Quakes, meltdowns could all happen here
by Barbara Anderson

The Salem News
Wednesday, March 16, 2011

Two events are occupying most of the free space in my head right now the Japanese earthquake/tsunami and the civil war in Libya.

It's harder to deal emotionally with bad things that happen when they are caused by bad people (wars) rather than nature (earthquakes).

I wish we could help the Libyan rebels, but recognize the problems with interfering in other countries' internal affairs. However, when one party is clearly crazy, we should make as strong a statement as possible in support of the other.

One sad effect of our own country heading down its own wrong road is that we don't have the money or surplus military assets to help as much as some of us might like. America is spread too thin in so many arenas, including here at home.

Of course, we'll respond as much as possible to requests for assistance from Japan, a country whose political structure is similar to ours (including a much worse national debt that will hurt its recovery from this disaster). While we're a long way from having to fight our own revolution against a dictatorial government, it's not hard to imagine Mother Nature pulling the ground out from under us, too.

Right here in Essex County, we're sitting on our own earthquake faults and living along a coast that could be inundated by a tsunami created either by a local quake or one traveling across the Atlantic Ocean from the volcanic Azores. However, most Americans cheerfully assume that terrible things that happen in other countries can't happen here; it's part of our charm.

So today I'm writing about nuclear power plants, a category that's a hybrid of human decision-making and potential natural disasters. I've long been unsure what to think of this power source.

I first became aware of the issue shortly after moving to Massachusetts, when the newly-formed Clamshell Alliance was fighting the Seabrook power plant just over the border in New Hampshire. I thought perhaps they were anti-Vietnam War activists just looking for a new cause. The nuclear technology seemed kind of neat, compared to oil, coal and potentially explosive gas.

But then I received a flier in my Marblehead mailbox about evacuation plans in case of an accident upwind at Seabrook. I seem to recall being assigned an interior New Hampshire community that would "take us in," and upon hearing the alarm we were to leave immediately for that town, leaving our pets behind.

I figured my family would head home to Pennsylvania instead, with the dogs and cat, so wondered if we should try to drive through the traffic jams in Lynn or those in the Salem/Peabody corridor, on the way to the highway.

The time frame mentioned in the flier was very short, so I then recalled a different flier we military families were given about how to respond to similar emergencies in foreign lands. There was a two-page list of things to do, including boarding windows, storing water in bathtubs, collecting medical supplies, etc.; and the very last item on the list was to "bend over and kiss your a** goodbye."

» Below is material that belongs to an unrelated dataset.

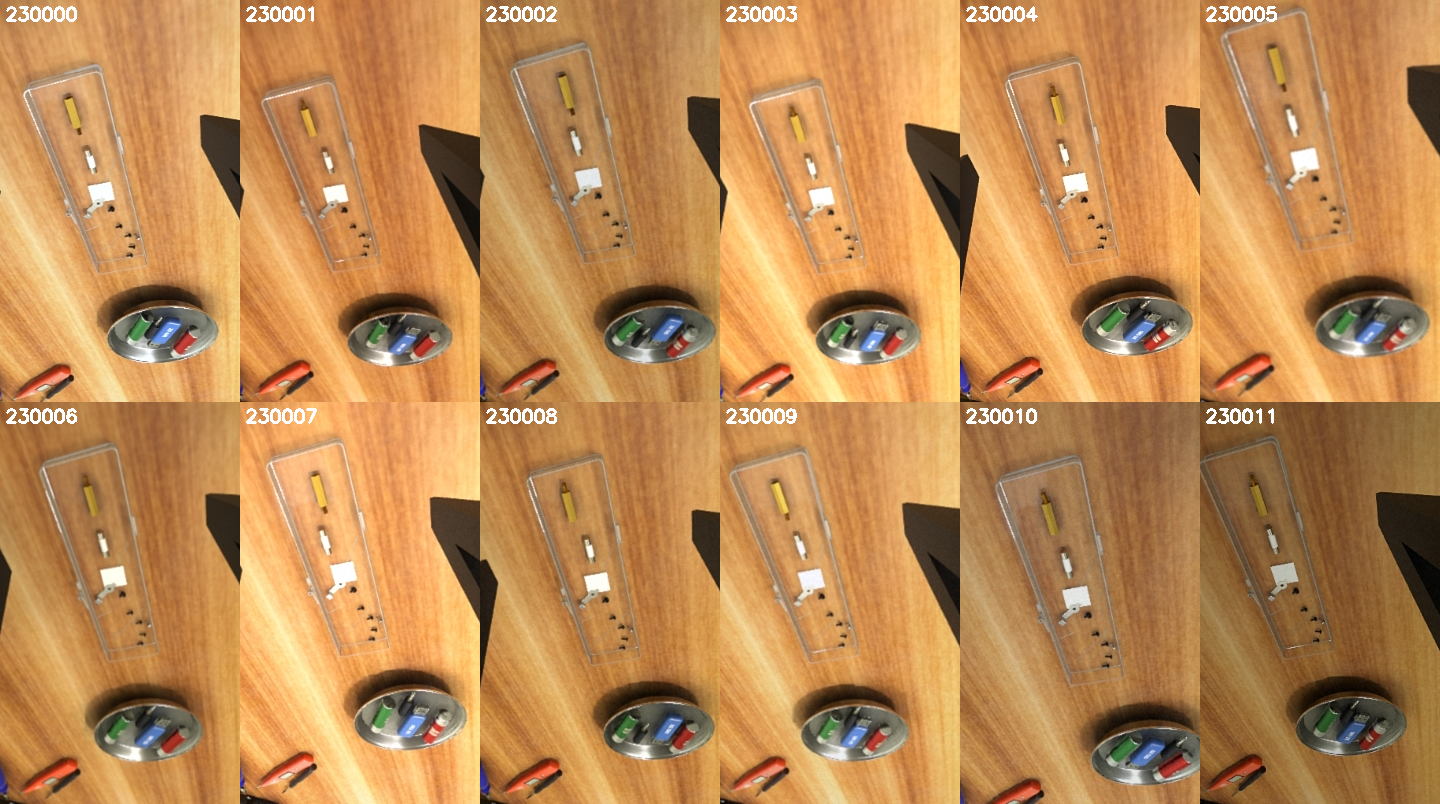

Around the time I saw the movie, "The China Syndrome," I saw a map showing all the nuclear power plants in the country. I was surprised to see a bunch of them in my native Pennsylvania, where my parents still lived. Wondered when that happened without anyone I knew noticing. Maybe there was no activist Keystone Alliance. Anyhow, in 1979 there was an accident at Three Mile Island. Fortunately, it was contained and no one was hurt.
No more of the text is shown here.